Tu mascota te enseña a aprender

Francisco María García 24 junio, 2018
A pesar de que somos los dueños los que educamos a los animales domésticos, lo cierto es que estos dan lecciones de vida como el amor y la lealtad incondicional

Aunque el adiestramiento sea del dueño al perro, durante todo el tiempo de convivencia, tu mascota te enseña cosas realmente valiosas. El aprendizaje obtenido del mantenimiento de un animal doméstico queda arraigado porque se hace costumbre; los dueños terminan siendo personas diferentes.

Al tener que preocuparnos por la existencia de otro ser vivo, las tareas que hacemos tienen un impacto directo en nosotros. Hay personas que no imaginan el mundo de opciones que se abren al adoptar a un animal. En realidad, tanto las experiencias como las perspectivas cambian, y nuestro pequeño amigo termina siendo un ser muy influyente.

Tener una mascota nos enseña sobre disciplina y el cumplimiento de rutinas

Si somos personas de malos hábitos y poco organizados, tener a un animal doméstico nos ayudará a concentrarnos. Esto ocurre porque los cuidados que requiere un perro o cualquier otro animal son vitales, de vida o muerte. Al querer y tener que salvaguardar la existencia de nuestro compañero, adquirimos disciplina.

Por ejemplo, cuando nos encargamos de un gato debemos ocuparnos de peinarlo, asearlo, alimentarlo y socializarlo. Todas estas labores son fundamentales para asegurar la vida del animal y también una convivencia correcta en el hogar. Y casi nunca hay tiempo que perder, sobre todo en lo que al adiestramiento se refiere.

Aprendemos a jugar aun siendo adultos

Hay quien opina que jugar es un asunto de niños. Pero tener un animal en casa nos obliga a tener una interacción divertida para el adiestramiento y el fortalecimiento del nexo. Nuestra parte más inocente se activa, por mucha edad que tengamos.

Amor entre perro y dueño

Por lógica, esta interacción también nos preparará para el momento en que seamos padres y madres de un niño. No se trata solo de los cuidados que proporcionaremos, sino de la disposición a recrear que debemos desarrollar al llegar la paternidad. No olvidaremos una máxima de vida: jugando se aprende.

Crear y mantente dentro del presupuesto

El hecho de cuidar a un animal doméstico no siempre es caro, pero tendremos que invertir una cantidad considerable de dinero. Las mascotas requieren el alimento adecuado, visitas al veterinario, medicinas e complementos propios para su mantenimiento. Atrás quedarán los días en los que el dinero solo estaba destinado a nosotros mismos.

Por ello, todo buen dueño de mascota entiende lo vital que es crear un presupuesto para administrar los gastos. Algunos gastos serán motivados por emergencias médicas y llegarán de repente, por lo que habrá que ahorrar.

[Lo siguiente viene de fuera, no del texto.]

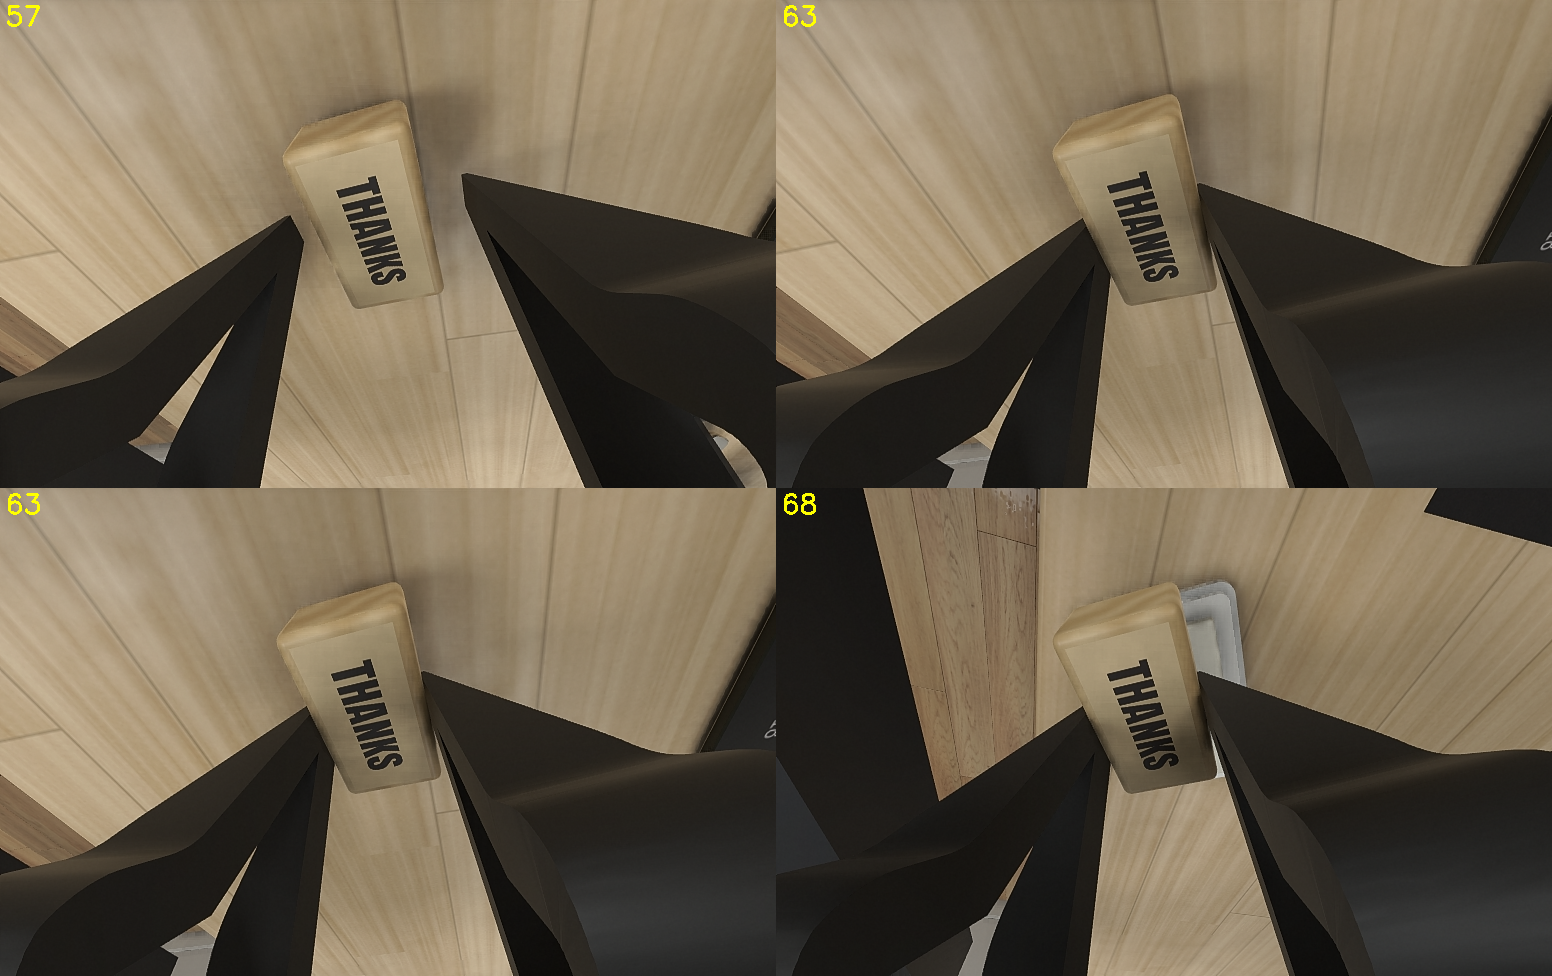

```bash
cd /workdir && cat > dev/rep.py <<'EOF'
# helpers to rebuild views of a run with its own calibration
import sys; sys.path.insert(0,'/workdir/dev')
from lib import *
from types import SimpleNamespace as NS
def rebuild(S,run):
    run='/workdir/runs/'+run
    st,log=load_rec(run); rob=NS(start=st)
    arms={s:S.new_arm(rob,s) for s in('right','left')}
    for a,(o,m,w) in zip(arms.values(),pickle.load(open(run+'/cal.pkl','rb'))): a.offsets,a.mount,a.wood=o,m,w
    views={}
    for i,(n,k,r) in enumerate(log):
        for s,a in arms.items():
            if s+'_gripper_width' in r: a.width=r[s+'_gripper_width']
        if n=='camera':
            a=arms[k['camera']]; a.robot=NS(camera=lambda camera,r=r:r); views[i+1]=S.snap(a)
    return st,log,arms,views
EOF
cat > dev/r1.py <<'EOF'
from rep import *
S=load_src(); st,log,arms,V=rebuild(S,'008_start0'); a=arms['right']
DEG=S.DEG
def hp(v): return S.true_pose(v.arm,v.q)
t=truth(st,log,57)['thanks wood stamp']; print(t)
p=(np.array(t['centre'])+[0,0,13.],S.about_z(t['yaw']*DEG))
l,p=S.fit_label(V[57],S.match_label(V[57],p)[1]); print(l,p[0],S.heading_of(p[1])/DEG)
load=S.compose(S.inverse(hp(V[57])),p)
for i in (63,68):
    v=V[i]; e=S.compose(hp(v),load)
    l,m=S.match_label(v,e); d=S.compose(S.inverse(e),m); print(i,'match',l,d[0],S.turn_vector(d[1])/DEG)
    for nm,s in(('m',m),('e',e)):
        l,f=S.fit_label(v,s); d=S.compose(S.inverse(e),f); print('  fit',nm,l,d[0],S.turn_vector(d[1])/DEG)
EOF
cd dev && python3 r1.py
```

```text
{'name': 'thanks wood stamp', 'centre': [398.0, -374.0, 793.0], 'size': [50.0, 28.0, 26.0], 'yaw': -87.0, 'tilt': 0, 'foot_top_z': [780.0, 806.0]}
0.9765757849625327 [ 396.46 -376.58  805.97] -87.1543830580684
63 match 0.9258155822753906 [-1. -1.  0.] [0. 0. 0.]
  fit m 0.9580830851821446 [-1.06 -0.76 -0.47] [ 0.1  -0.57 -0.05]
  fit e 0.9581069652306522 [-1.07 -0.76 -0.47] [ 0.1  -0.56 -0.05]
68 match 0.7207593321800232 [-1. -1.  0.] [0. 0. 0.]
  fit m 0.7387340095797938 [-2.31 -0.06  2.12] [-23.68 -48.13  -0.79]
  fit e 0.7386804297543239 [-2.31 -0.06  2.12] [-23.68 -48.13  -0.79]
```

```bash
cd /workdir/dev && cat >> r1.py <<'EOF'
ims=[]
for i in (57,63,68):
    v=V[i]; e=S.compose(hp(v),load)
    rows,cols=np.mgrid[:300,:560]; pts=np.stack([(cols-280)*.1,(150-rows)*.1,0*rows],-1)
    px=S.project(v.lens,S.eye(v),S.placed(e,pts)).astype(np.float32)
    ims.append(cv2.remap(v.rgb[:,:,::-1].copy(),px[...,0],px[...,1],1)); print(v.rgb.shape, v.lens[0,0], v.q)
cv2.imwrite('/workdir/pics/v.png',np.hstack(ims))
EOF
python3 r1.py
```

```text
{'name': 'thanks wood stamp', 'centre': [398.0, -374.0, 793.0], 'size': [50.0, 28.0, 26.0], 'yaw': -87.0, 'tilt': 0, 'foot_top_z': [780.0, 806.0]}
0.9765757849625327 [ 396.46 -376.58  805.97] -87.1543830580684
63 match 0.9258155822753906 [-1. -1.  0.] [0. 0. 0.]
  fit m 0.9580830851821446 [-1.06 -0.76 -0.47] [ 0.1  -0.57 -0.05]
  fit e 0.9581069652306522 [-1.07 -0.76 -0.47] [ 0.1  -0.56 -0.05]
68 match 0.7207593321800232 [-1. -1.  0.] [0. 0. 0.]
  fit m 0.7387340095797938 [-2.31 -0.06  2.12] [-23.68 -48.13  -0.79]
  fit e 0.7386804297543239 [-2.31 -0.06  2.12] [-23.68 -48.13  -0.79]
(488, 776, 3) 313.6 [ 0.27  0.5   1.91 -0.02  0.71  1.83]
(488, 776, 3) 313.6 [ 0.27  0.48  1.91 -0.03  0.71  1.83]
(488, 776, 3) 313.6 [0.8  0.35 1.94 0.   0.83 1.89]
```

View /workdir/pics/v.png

Esta dinámica nos ayudará a forjar un hábito financiero estable para el futuro.

Tu mascota te enseña sobre algo muy importante: valores

Al tener un animal domesticado aprendemos sobre el valor del amor incondicional, la lealtad, la responsabilidad y la paciencia. Las mascotas nos ofrecen el buen sabor de su fidelidad; para nosotros queda la responsabilidad, que se trabajará en lo cotidiano.

La única forma de estirar la esperanza de vida de nuestra mascota es mediante el cuidado constante y disciplinado. Además, el hecho de tener que entender algunas travesuras como las típicas mordidas en los zapatos, forjará nuestra paciencia. Solo así entenderemos con mayor facilidad la complejidad de las realidades ajenas.

Cachorro lo muerde todo

Aprenderemos a sobrellevar la muerte de los seres queridos

Tu mascota te enseña incluso en los momentos finales de su vida. Cuando llegue el final de tu compañero, interiorizarás el sentimiento de perder a alguien que amas. Por supuesto que nadie quiere que llegue ese momento, pero hasta en ese sufrimiento crecemos internamente.

Con la pérdida de nuestra mascota, veremos la vida desde un ángulo distinto, e incluso nos prepararemos un poco para asimilar la perdida futura de familiares y amigos. Estos son procesos muy duros, pero son inherentes a nuestra existencia.

Tu mascota te enseña a amar sin pedir a cambio

La enseñanza más importante de la relación con animales es el amor. Amar no es más que dar a otro sin pedir nada a cambio y eso es lo que haremos cuando cuidamos a nuestra mascota. No importan las barreras comunicacionales, ni las diferencias entre nuestra especie y la de ellos, pues el nexo será fuerte.

Nosotros les daremos todo lo que esté a nuestro alcance para que ellos estén bien. Por su parte, las mascotas como los perros y gatos sentirán cuando estemos tristes y nos cuidarán a su forma. Nos protegerán y nosotros a ellos, entendiendo por fin el significado real del amor.